Une équipe de recherche associant José Cohen et Philippe Grimbert (Unité Inserm 955/ Université Paris Est Créteil & Centre d’investigation clinique- Biothérapie 504) et leurs collaborateurs de l’Institut Curie et de l’AP-HP (Hôpital Européen Georges Pompidou) a réussi à trouver une combinaison de molécules qui diminue le risque de rejet après une greffe cutanée. Testé chez la souris, ce traitement semble efficace puisqu’aucun signe de rejet n’est observé près de 30 jours après la greffe.
Ces résultats sont publiés dans la revue American Journal of Transplantation
©fotolia
Pour les médecins et chercheurs, l’une des problématiques majeures de la transplantation est d’éviter le rejet de l’organe ou du tissu greffé par l’organisme receveur. Lors d’une greffe dite allogénique (provenant d’un donneur A différent du receveur B), le système immunitaire du receveur reconnait le greffon comme un élément étranger. Il met alors tout en œuvre pour le détruite au même titre qu’un virus lors d’une infection par exemple. Pour éviter ce phénomène, les médecins administrent des médicaments immunosuppresseurs pour rendre le système immunitaire du receveur plus tolérant. Comme tout traitement, il présente des inconvénients : la vulnérabilité du donneur aux infections est plus grande et le traitement peut engendrer des effets toxiques pour d’autres organes (rein). Depuis 30 ans, peu de progrès ont été obtenus dans ce champ de recherche. L’optimisation de ces traitements est donc au cœur des pistes actuelles.
Des chercheurs de l’Inserm sous la direction de José Cohen se sont intéressés à une molécule aux propriétés particulières : la cytokine interleukine 2 (IL-2). Cette molécule est déjà utilisée dans certains traitements contre le cancer ou dans le diabète de type 1. Dans le cas d’un cancer, son administration à forte dose augmente l’activité anti-tumorale en boostant le système immunitaire. De manière intéressante, Eliane Piaggio, co-auteure de cette étude, avait montré qu’administrée à très faible dose dans le diabète de type 1 son action s’inverse. L’IL-2 freine alors l’action du système immunitaire, qui dans cette maladie réagit trop fortement contre soi.
Dans la mesure où, lors d’une greffe, la réponse immunitaire est trop forte, les chercheurs ont émis l’hypothèse que l’administration d’IL-2 freinerait l’action du système immunitaire (à l’image de son action dans le diabète de type 1) et diminuerait donc le rejet de greffe.
» Nos premières expériences se sont révélées négatives : l’IL-2 utilisée seule n’a pas donné les résultats escomptés » explique José Cohen. « Il a fallu reconcentrer nos efforts et notre attention sur le fonctionnent précis de 2 types de cellules du système immunitaire : les lymphocytes T régulateurs contrôlés par l’IL2 et les lymphocytes T « classiques » »
Plusieurs catégories de cellules composent le système immunitaire, chacune ayant un rôle bien précis pour préserver son équilibre : il ne doit pas être trop agressif ni trop tolérant.
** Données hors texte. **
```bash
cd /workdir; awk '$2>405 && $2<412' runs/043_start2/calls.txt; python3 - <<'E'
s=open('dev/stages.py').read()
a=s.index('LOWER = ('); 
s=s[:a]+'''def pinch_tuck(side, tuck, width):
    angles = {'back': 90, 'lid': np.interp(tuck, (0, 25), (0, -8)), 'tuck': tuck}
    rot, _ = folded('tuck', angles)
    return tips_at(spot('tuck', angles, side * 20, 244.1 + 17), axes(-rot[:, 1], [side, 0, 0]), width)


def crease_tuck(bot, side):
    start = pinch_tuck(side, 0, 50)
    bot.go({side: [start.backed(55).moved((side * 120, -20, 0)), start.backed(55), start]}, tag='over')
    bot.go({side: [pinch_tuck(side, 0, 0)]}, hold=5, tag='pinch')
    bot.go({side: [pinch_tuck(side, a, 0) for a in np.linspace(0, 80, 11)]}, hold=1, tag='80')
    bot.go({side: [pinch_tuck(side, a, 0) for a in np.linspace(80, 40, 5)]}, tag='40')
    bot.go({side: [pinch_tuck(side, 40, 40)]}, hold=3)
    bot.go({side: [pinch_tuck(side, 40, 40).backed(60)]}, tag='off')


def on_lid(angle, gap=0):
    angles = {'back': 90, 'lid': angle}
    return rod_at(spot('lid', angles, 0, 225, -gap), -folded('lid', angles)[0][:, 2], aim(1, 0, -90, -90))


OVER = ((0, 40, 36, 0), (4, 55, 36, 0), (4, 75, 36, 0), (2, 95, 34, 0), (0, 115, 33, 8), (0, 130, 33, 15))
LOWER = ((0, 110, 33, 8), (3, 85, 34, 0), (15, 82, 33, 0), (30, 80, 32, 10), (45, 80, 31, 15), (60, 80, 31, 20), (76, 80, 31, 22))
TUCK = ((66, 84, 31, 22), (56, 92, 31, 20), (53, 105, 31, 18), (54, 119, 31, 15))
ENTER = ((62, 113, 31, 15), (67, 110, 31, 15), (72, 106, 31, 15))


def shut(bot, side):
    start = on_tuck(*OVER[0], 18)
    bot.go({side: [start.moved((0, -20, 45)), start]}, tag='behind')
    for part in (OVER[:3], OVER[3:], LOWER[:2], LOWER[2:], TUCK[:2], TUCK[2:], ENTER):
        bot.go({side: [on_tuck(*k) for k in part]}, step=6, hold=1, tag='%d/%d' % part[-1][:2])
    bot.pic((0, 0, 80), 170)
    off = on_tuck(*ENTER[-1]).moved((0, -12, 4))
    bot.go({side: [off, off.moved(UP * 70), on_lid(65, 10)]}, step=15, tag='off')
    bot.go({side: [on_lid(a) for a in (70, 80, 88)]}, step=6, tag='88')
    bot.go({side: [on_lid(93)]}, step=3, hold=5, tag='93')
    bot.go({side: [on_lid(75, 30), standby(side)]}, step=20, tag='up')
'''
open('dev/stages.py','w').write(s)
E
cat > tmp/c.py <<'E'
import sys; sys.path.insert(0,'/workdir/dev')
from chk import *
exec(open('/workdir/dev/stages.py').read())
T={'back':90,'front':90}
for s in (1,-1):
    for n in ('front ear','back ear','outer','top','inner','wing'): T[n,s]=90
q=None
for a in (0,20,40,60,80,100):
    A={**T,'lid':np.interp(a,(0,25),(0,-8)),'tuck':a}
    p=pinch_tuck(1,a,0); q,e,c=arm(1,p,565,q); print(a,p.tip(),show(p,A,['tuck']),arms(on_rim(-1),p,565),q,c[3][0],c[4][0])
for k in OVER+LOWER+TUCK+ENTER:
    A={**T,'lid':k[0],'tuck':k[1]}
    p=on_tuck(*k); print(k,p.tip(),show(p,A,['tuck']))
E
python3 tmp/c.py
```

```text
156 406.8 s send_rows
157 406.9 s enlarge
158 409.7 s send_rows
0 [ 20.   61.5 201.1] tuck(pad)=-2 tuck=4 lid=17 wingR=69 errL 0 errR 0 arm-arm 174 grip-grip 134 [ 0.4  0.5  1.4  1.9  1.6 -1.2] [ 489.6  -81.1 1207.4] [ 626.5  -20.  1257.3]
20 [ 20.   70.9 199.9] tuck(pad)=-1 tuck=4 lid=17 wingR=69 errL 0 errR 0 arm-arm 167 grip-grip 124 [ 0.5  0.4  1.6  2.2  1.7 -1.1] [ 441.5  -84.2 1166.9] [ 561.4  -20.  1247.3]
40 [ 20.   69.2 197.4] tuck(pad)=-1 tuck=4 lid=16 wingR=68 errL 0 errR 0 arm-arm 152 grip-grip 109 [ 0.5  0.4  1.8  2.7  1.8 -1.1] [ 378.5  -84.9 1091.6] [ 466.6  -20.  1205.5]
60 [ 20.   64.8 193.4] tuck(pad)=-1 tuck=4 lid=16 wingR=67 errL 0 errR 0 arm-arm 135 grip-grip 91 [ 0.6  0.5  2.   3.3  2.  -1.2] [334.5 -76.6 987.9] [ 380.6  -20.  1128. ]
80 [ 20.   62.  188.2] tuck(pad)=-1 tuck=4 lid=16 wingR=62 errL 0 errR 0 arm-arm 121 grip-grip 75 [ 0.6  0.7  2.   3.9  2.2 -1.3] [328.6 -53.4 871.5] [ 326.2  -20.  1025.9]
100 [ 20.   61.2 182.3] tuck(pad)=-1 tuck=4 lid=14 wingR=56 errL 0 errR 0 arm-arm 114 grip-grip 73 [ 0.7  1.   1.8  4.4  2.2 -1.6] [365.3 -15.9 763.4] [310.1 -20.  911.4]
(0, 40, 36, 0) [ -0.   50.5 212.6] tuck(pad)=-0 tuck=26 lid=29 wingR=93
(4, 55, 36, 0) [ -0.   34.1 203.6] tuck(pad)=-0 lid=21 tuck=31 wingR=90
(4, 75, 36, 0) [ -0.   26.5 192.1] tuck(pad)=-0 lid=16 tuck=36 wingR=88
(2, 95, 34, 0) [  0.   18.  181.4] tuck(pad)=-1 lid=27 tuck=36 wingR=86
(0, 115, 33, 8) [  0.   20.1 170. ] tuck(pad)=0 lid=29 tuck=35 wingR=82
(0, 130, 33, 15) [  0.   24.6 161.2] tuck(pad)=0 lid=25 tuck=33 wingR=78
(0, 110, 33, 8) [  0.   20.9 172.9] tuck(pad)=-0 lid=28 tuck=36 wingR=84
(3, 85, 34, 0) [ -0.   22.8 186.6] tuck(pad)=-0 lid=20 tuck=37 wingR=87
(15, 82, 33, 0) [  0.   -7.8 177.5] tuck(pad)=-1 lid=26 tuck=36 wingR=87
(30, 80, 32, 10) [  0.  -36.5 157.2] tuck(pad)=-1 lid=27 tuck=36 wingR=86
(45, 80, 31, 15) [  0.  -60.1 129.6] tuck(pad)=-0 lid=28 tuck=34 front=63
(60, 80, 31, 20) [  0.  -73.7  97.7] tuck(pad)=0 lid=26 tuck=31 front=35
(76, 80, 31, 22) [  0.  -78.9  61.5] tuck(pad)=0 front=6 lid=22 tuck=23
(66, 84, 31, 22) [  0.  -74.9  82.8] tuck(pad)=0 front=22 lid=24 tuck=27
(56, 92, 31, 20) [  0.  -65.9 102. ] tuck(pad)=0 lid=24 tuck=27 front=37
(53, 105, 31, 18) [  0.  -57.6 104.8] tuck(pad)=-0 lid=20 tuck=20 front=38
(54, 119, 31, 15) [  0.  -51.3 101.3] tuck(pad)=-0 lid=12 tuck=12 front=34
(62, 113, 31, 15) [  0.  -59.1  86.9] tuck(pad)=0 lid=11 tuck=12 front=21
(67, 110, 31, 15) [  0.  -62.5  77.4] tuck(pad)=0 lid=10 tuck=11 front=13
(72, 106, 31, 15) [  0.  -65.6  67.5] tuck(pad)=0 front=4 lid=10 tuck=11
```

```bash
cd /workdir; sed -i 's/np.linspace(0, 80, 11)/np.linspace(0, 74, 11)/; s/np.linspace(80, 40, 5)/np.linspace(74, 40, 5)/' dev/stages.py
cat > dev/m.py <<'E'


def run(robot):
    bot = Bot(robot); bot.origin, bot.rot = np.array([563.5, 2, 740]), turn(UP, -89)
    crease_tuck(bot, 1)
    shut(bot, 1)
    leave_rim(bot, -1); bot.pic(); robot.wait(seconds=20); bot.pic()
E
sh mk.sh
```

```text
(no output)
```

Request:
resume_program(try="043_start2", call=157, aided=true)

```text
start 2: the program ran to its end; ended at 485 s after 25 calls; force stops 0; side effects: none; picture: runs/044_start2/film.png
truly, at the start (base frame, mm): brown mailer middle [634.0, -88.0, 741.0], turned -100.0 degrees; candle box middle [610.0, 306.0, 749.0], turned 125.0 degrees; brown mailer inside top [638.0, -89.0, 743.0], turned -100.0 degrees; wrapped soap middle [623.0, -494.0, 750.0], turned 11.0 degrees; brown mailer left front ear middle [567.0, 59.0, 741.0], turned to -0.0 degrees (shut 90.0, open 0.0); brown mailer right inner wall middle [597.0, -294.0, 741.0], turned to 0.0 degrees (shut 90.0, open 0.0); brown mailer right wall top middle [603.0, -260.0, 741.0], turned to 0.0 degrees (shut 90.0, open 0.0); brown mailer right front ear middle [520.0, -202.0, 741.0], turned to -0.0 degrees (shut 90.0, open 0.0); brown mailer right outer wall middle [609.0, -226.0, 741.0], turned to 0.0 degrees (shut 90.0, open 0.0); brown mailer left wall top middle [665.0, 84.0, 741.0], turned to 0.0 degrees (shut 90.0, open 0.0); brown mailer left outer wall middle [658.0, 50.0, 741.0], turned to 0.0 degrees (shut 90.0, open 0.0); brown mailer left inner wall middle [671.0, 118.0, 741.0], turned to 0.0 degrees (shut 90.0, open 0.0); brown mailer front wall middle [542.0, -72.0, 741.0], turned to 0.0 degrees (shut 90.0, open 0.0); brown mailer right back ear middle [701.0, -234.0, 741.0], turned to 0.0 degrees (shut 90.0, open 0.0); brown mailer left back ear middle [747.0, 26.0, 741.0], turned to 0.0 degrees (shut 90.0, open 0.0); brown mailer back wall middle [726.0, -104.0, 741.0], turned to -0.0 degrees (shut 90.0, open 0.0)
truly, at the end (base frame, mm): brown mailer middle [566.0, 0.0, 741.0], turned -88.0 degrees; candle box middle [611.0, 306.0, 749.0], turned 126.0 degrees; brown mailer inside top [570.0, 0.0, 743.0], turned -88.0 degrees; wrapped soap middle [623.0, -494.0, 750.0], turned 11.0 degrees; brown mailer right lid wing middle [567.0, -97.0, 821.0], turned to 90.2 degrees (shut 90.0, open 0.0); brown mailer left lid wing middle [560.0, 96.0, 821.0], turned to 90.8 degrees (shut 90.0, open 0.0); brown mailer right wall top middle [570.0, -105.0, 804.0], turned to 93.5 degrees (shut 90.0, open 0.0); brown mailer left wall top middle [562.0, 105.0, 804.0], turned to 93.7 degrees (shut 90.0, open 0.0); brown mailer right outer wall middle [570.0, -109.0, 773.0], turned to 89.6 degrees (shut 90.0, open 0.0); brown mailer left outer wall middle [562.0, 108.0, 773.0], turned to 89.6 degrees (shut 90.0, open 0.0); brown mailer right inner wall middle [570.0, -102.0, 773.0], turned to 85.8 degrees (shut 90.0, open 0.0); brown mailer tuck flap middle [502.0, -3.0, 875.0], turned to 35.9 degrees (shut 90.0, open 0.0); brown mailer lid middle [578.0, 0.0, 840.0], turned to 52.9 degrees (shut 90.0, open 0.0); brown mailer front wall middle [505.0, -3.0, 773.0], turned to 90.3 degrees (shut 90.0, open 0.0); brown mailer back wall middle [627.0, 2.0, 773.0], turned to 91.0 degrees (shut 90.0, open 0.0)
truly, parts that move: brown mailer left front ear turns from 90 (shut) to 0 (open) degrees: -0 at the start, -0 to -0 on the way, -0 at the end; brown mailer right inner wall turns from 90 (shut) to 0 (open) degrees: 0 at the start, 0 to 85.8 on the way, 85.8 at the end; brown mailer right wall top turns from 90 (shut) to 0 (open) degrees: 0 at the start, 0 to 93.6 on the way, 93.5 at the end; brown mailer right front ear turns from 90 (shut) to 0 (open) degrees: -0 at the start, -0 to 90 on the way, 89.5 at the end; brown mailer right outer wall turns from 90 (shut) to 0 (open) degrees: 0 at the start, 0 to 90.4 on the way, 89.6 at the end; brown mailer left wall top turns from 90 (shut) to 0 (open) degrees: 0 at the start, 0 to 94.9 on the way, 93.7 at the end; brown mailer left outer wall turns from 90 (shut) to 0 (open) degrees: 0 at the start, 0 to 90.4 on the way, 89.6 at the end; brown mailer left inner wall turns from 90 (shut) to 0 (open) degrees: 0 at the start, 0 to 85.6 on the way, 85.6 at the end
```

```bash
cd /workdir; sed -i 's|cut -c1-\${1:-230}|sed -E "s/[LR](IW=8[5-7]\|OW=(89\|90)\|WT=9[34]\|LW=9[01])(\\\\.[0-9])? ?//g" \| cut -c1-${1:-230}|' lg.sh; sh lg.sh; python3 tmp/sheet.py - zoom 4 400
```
Habituellement, Les lymphocytes T régulateurs, comme leur nom l’indique, agissent sur les autres populations de lymphocytes T classiques pour les empêcher de sur-réagir. D’où l’idée initiale de booster leur activité via l’IL-2. Toutefois, cette stratégie s’est avérée insuffisante.
Les chercheurs ont donc utilisé l’IL-2 en association avec la rapamycine qui possède la propriété de figer la division des lymphocytes T classiques. Grâce à cette combinaison, les chercheurs ont réussi à contrôler doublement les lymphocytes T classiques : directement par la rapamycine et indirectement par l’IL-2 (via les Treg). Le rejet de greffe a ainsi été évité.
Ces résultats sont une première étape avant l’évaluation clinique. Ces deux molécules présentent l’avantage de posséder une autorisation de mise sur le marché chez l’homme. Si les prochaines étapes sont franchies avec succès, notamment dans un modèle de greffe hépatique, leur utilisation dans le domaine de la transplantation (tout type de transplantation) pourrait aller vite.